'' the girl with the plums''-
Lá estava ela, sozinha e intocada pelas ruas estreitas e escuras de Paris. Havia acabado de roubar algumas porções de cereja da venda do Sr. Gremal, mas precisava fazê-lo, a não ser que quisesse morrer de fome. Encolhida e apoiada em uma das paredes sujas da rua sem saída, entre os ratos e baratas, a garota devorava as cerejas sem se importar com as leis de higiene que nem sequer existiam em pleno século XVIII na classe mais miserável da França.
Tinha seus 15 ou 16 anos, e a imundice ocultava sua beleza delicada, como seus cachos ruivos grudados no suor de sua pele. Entre seus prazeres e paladares, a garota sentiu um estrondo abafado no fim de uma das ruas interligadas a aonde se encontrava. Algo a puxava para aquela direção; alguma força... ''algo'' a guiava para a tal ruazinha praticamente sem iluminação.
Enfeitiçada pelo mistério e magia que a levava a seguir 'algo' ou 'alguém', a garota deixou cair as cerejas no chão e seguiu a tentação.
Fechou os olhos para que seus sentidos se aguçassem e a levasse a descobrir o que estava seguindo naquele labirinto de escuridão Parisiense.
Sentira uma singela iluminação esquentar sua face, percebeu o alargamento das ruas, e o odor de esterco e mijo foram substituídos pelo suave aroma das flores que fora se aguçando conforme a garota caminhava lentamente.
E lá estava ele. O rapaz, com seu um de setenta e cinco de altura, cabelos escuros, sobretudo e botas pretas, observava concentrado a vitrine de uma loja de perfumes. A garota, paralisada e com a visão ofuscada pela beleza de tal ser, caminhou até ele, e com os olhos brilhantes de lágrimas segurou as mãos dos rapaz.
Assustado pela ação repentina, retirou suas mãos dela e a olhou desconfiada, mas sem deixar perceber a beleza da garota. Sem retirar seus olhos dos dele, novamente ela segurou suas mãos como se fosse guardá-las em um pequeno casulo de proteção - cuja sensação, ela nunca experimentara -.
E o beijou.
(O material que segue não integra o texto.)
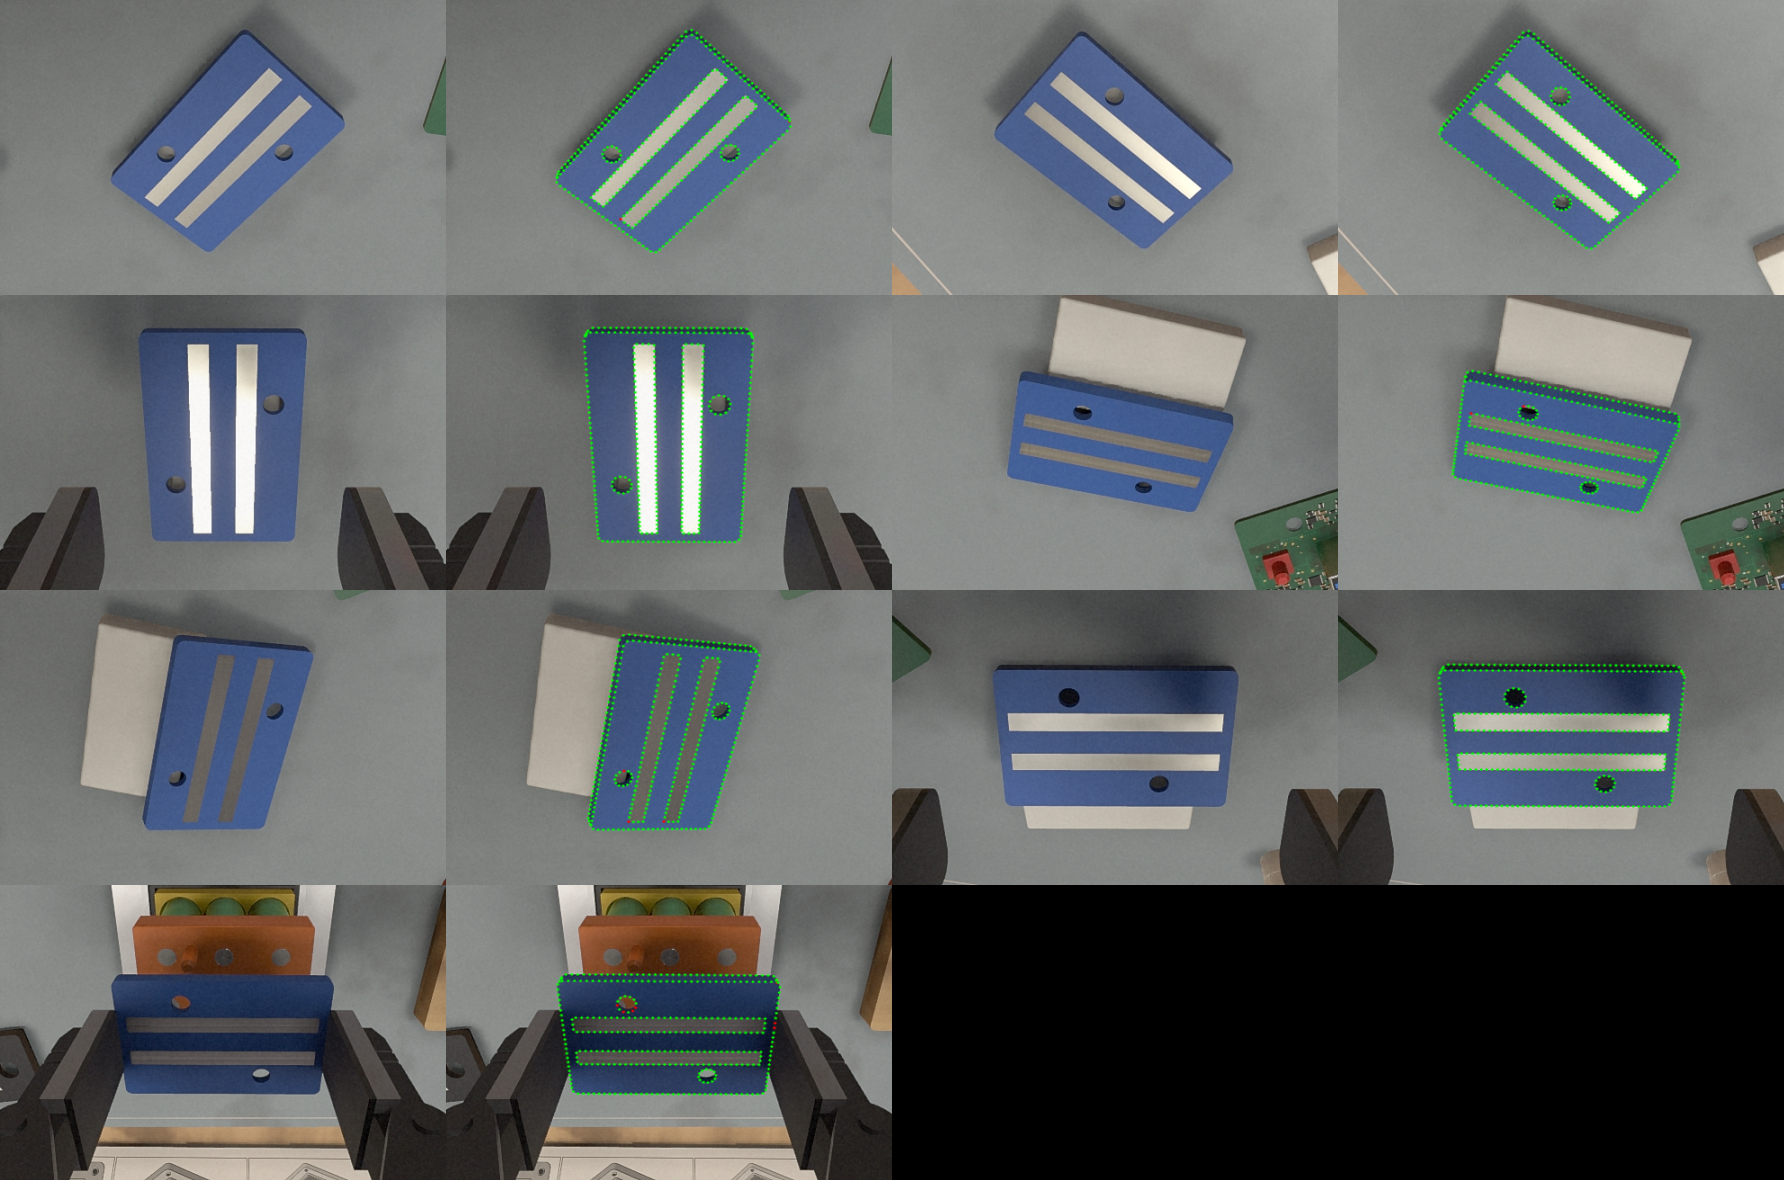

Enfeitiçado, o rapaz não fez nada. Apenas correspondeu o sentimento da garota, que nunca em sua vida fora tocada. Tudo parou. Nenhum dos dois ouviu ou viu nada acontecer pela rua. A atmosfera do local ficara fria e apaixonante. Até que o rapaz ficou gelado, imóvel e duro feito pedra. Ela abriu os olhos, e deu de cara com os dele, porém ofuscados e sem vida. E distanciando- o de seu rosto, viu o fio de sangue escorrer pela boca do rapaz. Ele não falava ou respirava, e não emitia um sinal sequer de vida. Ele ficara pesado de repente e a garota suportou o peso do homem em cima de si. O sustentou pelos ombros e pescoço até ficar ajoelhada no chão, com o corpo do homem estendido e sua cabeça em seu colo. Toda a magia do momento fora destruída bruscamente pelo pavor e pela dúvida do que teria acontecido. Fora apenas um beijo. Um beijo que fizera um fio de sangue escorrer pela boca do rapaz, e fizera seu coração parar de bater para sempre.Com os olhos debulhados em lágrimas, ela o deixou estendido pelo chão, observando em choque a expressão fria e sem vida de seu rosto.
Um velho Senhor abriu a porta de sua loja de perfumes e ao sair, viu o rapaz estendido no chão e logo depois, a garota olhando para as próprias mãos, arrependida e com os olhos vermelhos: '' Assassina!'' - gritou o perfumista -. Em pouco tempo o local se encheu de pessoas curiosas a ver quem fizera aquilo com o pobre homem, enquanto a garota, assustada, correu para longe dali , até encontrar um beco escuro onde passou a noite. Chorando encolhida e sozinha.